- Headline employment growth in the US rose by 339k in May.
- The US Unemployment rate rose to 3.7%.
- Wage inflation slightly decreased.
The USD/JPY gained more than 60 pips on Friday, spiking to the 139.70 zone following the labor market data from the US which suggested that the Federal Reserve (Fed) may reconsider a further hike. As a reaction, the US Dollar gained traction on the back of rising US bond yields while Japanese yields continue to decline.
Yield divergence post NFP favors the Greenback
The US Bureau of Labor Statistics released that employment in the US measured by the Nonfarm payrolls (NFP) increased by 339k, way above the consensus of 190k. The Bureau stated that job gains were seen across various sectors, with notable increases in professional and business services and government employment. Other figures show that the Unemployment rate picked up to 3.7% in the same period of time vs the 3.5% expected while wage inflation measured by the Average Hourly Earnings, came in at 4.3% YoY vs the 4.4% expected.
In that sense, while signs of slowing labor demand have emerged, the strong employment growth and persistent inflation are pressuring the Fed to consider further rate hikes which fueled an increase of the US bond yields. The US bond yields experienced an increase as a result of strong employment growth and persistent inflation, putting pressure on the Federal Reserve to consider raising interest rates. The 10-year bond yield in the US increased by 1%, reaching 3.67%. Additionally, the 2-year yield in the US rose by 1.98% to stand at 4.47%, while the 5-year yield increased by 1.29% to reach 3.79% and the increase of the US rates seem to be attracting foreign investors and hence supporting the US Dollar.
However, the CME FedWatch tool suggests that markets still discount higher odds of a no hike by the Fed in the June 13-14 meeting, while the probabilities of a 25 basis point (bps) hike increased slightly to 30%.
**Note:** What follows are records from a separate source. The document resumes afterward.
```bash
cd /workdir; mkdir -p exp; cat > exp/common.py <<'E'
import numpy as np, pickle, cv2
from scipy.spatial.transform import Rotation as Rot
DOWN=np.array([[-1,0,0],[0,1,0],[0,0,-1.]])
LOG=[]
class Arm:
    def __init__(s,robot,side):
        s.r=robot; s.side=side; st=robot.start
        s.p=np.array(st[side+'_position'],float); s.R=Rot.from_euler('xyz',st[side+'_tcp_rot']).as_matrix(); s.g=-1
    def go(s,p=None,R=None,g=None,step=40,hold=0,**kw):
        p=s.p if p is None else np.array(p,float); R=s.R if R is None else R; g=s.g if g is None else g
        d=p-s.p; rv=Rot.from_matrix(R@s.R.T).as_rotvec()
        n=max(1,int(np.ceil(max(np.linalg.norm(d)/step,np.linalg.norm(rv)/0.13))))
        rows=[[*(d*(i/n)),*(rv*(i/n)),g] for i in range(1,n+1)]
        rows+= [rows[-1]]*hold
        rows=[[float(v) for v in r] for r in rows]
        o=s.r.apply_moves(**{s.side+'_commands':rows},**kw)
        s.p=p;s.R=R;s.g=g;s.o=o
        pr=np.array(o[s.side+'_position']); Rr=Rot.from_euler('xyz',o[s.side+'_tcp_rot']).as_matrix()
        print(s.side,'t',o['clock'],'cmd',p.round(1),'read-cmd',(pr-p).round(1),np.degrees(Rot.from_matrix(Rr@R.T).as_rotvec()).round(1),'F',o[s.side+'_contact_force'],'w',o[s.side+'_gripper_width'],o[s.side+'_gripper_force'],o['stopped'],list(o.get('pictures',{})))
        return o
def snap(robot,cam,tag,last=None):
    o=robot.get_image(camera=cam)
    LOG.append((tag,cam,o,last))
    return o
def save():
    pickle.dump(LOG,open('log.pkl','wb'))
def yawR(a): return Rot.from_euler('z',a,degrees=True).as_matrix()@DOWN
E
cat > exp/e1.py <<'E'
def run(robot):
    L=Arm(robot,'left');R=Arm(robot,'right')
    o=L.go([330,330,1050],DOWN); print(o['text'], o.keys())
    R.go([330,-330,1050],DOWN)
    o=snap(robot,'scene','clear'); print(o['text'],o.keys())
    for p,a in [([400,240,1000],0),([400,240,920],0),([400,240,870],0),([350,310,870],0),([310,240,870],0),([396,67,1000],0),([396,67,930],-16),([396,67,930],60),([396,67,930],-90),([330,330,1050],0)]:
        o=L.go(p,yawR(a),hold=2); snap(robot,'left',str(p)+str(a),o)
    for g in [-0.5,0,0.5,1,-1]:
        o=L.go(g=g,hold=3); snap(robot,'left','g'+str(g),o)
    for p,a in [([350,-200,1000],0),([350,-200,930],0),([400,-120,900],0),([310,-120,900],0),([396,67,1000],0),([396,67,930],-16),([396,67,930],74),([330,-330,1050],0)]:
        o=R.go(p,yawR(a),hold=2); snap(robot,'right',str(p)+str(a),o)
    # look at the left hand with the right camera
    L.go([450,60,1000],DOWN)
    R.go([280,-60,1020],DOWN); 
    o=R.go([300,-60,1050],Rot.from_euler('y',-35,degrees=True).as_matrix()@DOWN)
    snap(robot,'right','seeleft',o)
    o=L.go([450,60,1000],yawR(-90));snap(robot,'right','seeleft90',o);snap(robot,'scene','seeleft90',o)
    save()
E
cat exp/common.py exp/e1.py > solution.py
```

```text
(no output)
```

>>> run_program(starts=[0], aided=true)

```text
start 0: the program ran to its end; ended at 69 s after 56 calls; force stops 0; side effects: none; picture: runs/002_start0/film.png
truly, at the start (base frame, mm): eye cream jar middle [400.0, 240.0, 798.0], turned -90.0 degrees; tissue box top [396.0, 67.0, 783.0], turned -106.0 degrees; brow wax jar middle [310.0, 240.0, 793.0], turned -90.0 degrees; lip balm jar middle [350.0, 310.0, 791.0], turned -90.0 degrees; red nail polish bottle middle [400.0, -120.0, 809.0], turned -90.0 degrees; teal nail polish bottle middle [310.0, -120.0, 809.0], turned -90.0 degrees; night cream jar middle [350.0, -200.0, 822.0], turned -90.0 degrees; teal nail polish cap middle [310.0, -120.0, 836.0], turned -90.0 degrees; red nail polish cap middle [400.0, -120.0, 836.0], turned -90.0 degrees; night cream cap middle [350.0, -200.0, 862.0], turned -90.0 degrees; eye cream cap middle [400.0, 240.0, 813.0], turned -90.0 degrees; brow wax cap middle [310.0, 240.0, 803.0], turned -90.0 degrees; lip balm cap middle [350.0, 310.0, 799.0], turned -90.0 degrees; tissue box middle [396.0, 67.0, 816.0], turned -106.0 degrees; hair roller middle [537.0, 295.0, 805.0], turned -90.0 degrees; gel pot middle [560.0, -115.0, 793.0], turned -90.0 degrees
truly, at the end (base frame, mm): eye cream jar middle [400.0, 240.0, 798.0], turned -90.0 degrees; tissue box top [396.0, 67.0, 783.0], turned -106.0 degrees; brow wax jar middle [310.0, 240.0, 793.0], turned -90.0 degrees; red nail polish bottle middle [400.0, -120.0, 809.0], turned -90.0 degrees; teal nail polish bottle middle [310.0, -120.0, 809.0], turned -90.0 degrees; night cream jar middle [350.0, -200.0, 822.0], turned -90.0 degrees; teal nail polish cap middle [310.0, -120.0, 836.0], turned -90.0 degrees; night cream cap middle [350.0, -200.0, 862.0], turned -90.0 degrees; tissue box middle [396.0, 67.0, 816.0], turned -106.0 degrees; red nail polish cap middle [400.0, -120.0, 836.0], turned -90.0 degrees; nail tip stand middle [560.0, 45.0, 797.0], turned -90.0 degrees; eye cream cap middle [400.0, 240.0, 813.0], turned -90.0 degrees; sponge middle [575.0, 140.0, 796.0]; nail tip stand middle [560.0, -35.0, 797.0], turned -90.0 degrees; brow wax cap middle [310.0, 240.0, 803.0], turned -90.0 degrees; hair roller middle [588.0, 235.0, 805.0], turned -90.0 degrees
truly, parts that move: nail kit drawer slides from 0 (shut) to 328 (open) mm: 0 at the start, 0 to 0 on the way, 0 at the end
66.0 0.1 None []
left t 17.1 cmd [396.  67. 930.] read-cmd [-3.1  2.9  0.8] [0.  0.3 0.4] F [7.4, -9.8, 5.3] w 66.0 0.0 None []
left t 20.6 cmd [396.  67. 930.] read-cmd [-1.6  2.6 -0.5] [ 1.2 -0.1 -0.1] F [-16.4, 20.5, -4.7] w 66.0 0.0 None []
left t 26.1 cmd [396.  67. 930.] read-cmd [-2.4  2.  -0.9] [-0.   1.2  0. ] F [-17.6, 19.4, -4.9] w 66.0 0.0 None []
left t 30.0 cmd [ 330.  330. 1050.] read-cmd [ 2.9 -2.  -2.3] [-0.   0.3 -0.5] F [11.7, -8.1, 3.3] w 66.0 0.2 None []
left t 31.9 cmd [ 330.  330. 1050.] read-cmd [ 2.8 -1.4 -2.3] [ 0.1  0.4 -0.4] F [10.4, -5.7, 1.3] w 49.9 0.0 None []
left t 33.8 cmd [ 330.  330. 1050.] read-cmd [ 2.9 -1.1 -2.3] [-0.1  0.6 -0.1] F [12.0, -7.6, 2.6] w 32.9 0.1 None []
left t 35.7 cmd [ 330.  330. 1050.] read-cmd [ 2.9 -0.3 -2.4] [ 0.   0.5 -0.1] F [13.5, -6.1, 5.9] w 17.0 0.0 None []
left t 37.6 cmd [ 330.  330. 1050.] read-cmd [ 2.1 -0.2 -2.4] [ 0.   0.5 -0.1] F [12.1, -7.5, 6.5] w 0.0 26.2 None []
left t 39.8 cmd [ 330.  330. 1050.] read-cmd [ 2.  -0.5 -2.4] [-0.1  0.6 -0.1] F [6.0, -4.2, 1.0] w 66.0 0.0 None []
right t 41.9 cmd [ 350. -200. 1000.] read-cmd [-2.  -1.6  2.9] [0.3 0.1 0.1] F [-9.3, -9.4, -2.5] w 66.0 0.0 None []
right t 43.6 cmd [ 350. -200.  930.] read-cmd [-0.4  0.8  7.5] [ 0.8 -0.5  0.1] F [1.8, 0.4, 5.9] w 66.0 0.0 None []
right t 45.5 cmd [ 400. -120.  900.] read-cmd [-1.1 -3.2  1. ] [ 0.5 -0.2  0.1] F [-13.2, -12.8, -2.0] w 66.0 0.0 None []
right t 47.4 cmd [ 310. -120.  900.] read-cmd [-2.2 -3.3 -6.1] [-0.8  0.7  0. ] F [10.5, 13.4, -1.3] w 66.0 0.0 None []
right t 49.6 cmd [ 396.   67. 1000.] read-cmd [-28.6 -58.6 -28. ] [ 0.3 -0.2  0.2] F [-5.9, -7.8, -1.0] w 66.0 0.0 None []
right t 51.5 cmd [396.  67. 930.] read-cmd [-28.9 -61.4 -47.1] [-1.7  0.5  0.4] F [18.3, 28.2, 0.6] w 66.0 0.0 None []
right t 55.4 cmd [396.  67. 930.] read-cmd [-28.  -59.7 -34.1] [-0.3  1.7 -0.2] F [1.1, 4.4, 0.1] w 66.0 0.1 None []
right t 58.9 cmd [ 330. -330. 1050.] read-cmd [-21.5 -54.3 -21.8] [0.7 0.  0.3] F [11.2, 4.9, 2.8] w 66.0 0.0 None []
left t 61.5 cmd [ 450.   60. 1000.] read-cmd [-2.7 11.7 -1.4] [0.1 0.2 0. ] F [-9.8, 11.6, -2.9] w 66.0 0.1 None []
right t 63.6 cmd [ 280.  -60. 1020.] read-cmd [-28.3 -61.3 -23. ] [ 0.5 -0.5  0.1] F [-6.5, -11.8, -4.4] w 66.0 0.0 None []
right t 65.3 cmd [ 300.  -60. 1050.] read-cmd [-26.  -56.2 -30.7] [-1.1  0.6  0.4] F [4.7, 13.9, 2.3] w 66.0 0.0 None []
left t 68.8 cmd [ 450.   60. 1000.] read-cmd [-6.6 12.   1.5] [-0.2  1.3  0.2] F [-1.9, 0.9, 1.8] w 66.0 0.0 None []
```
In contrast, Japanese bond yields declined. The 10-year yield decreased by 1.68% to 0.41%, while the 2-year yield fell by 9.7% to stand at -0.07%. Furthermore, the 5-year yield in Japan experienced an 8.78% decrease, reaching 0.07% and applied further pressure on the Yen..
Levels to watch
According to the daily chart, the USD/JPY holds a bullish outlook for the short term as the Relative Strength Index (RSI) and Moving Average Convergence Divergence (MACD) both suggest that the buyers are in control while the pair trades above its main moving averages. The 4-hour chart also suggests bulls dominance as the mentioned indicators jumped from negative territory to positive zone.
The 140.00 level is key for USD/JPY to gain further traction. If cleared, we could see a more pronounced move towards the 140.50 zone and the psychological mark at 141.00. On the other hand, immediate support for USD/JPY is seen at the 138.90 zone level, followed by the 138.50 level and the psychological mark at 138.00.